Allerdings sind sich selbst die Juristen nicht einig, ob ein Eigentümer bei Rückzonung von Bauland auf Entschädigung hoffen darf. Enrico Riva, emeritierter Professor für Staats- und Verwaltungsrecht der Universität Basel, präsentierte eine Liste von Gerichtsentscheiden, bei denen solche Forderungen samt und sonders abgewiesen wurden.
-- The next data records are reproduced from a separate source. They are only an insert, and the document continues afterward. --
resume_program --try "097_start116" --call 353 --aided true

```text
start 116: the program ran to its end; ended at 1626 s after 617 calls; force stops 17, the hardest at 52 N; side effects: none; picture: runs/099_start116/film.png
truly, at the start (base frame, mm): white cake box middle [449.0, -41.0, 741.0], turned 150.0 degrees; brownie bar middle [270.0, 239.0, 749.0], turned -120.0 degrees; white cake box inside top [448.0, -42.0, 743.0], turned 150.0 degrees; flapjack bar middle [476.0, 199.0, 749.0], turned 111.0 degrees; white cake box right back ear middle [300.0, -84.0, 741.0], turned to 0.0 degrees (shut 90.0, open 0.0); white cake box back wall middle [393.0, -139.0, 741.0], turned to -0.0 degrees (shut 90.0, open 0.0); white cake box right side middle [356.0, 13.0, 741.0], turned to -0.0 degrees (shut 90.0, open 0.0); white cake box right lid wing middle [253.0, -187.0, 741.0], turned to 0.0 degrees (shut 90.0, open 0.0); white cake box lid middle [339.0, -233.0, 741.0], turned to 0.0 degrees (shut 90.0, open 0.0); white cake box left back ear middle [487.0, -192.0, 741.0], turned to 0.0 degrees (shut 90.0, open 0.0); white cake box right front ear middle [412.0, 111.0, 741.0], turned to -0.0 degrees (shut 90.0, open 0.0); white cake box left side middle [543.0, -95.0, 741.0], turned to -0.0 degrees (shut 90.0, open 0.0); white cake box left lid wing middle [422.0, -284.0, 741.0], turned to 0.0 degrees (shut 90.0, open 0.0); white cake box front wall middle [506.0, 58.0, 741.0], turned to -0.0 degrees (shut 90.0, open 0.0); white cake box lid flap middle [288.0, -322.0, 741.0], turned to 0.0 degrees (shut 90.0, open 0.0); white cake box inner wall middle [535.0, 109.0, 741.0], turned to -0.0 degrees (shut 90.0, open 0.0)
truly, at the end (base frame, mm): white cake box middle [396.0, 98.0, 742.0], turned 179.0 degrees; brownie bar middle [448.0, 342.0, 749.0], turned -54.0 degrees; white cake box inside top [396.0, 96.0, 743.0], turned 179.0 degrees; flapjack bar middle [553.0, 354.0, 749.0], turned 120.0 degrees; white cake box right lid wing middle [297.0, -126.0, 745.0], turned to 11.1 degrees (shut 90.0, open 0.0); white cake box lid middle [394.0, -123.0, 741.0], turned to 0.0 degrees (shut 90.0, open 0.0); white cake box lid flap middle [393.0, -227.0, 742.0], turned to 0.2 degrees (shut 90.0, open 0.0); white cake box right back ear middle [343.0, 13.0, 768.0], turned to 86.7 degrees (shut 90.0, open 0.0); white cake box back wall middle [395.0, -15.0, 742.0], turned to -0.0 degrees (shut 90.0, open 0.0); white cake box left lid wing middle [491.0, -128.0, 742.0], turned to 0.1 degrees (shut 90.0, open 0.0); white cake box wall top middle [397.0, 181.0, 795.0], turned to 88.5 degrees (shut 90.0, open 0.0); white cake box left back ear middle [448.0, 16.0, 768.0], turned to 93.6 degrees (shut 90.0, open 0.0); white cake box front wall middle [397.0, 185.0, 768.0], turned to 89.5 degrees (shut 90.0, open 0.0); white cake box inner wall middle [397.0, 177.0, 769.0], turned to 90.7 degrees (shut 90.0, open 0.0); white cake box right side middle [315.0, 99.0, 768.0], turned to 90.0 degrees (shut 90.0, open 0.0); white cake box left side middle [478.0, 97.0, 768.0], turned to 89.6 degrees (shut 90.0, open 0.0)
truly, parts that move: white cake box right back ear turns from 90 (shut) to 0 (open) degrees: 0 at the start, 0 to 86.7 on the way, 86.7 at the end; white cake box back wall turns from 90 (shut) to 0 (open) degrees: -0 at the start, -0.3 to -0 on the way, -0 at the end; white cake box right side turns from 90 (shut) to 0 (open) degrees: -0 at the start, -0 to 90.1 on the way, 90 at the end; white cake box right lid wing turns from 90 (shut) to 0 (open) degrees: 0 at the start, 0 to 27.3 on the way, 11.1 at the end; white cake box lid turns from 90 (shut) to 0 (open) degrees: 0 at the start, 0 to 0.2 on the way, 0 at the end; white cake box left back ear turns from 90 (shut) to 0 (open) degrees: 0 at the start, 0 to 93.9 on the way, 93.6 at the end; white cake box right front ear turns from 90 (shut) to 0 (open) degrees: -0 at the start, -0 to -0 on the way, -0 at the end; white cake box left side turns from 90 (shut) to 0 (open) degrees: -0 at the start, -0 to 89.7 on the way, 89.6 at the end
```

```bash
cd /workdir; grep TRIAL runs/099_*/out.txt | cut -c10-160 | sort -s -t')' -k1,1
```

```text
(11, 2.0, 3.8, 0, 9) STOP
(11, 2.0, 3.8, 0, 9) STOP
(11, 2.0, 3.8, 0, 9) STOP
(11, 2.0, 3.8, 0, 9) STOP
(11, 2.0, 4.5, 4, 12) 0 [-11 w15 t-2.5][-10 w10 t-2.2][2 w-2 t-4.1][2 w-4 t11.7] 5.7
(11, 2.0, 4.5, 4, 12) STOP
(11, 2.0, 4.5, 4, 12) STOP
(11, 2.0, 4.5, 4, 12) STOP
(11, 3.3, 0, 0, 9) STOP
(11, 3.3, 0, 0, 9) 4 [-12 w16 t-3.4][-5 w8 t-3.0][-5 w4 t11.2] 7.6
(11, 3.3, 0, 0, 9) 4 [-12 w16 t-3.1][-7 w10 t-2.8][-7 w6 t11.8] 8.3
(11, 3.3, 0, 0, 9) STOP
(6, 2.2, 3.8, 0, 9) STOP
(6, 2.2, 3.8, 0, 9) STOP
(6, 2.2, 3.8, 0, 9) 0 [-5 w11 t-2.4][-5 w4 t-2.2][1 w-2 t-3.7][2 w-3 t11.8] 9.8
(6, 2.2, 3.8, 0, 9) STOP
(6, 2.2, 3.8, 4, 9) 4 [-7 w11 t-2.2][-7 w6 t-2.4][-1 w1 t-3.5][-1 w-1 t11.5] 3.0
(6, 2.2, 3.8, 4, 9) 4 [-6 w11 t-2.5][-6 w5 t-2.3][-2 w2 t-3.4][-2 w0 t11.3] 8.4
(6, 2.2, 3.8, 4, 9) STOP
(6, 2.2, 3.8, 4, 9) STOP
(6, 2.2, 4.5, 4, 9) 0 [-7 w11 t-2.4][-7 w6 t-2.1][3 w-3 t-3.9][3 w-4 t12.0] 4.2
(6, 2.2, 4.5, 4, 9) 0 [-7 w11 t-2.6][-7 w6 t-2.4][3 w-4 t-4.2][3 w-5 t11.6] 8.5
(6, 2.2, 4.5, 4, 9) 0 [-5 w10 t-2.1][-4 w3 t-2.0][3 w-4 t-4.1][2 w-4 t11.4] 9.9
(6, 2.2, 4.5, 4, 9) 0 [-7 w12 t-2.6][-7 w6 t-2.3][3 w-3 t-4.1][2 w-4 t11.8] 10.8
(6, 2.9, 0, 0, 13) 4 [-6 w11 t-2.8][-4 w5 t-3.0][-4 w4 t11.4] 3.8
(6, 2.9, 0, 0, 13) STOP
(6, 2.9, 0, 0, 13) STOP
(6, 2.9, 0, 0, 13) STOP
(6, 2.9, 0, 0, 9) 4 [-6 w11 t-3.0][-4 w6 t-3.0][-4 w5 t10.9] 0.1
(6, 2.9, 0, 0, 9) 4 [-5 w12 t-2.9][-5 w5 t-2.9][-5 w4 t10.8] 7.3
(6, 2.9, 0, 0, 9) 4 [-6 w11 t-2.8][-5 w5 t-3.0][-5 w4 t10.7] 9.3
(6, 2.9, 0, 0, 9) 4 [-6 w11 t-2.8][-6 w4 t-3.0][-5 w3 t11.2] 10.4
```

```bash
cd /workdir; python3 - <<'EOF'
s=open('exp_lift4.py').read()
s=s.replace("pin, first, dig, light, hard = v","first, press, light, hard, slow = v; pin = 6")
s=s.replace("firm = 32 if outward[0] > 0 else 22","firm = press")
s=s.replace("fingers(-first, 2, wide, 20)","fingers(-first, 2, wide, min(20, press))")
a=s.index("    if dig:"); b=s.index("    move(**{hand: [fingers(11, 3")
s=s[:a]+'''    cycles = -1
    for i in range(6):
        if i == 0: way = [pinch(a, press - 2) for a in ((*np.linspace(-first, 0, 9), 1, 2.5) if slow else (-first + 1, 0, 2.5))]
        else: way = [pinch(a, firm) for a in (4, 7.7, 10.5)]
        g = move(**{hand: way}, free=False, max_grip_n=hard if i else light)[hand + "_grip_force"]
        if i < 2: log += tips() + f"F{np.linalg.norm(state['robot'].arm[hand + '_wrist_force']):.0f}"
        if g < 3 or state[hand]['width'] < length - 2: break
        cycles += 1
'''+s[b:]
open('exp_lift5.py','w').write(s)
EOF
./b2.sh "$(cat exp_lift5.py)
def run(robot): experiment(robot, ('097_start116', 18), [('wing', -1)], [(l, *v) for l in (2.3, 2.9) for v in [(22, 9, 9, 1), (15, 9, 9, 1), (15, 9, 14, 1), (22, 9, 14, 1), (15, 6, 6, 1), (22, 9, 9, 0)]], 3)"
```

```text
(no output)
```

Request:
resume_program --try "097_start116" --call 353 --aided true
Denn Gemeinden, die zu viele Bauzonen für die nächsten 15 Jahre besitzen, befinden sich gemäss Riva in einem «nicht rechtskonformen Zustand». Die überdimensionierte Zonenausscheidung sei als «Nicht-Einzonung» ohne Entschädigungspflicht zu werten.
Auf einige Gemeinden wartet daher ein paradoxes Verdikt: So kann die gerichtliche Überprüfung einer Bauzonen-Redimensionierung ergeben, dass der Zonenplan rechtlich ungültig ist. Dennoch ist die einzige Konsequenz daraus: Die Rückzonung wird für die Planungsbehörde finanziell folgenlos bleiben.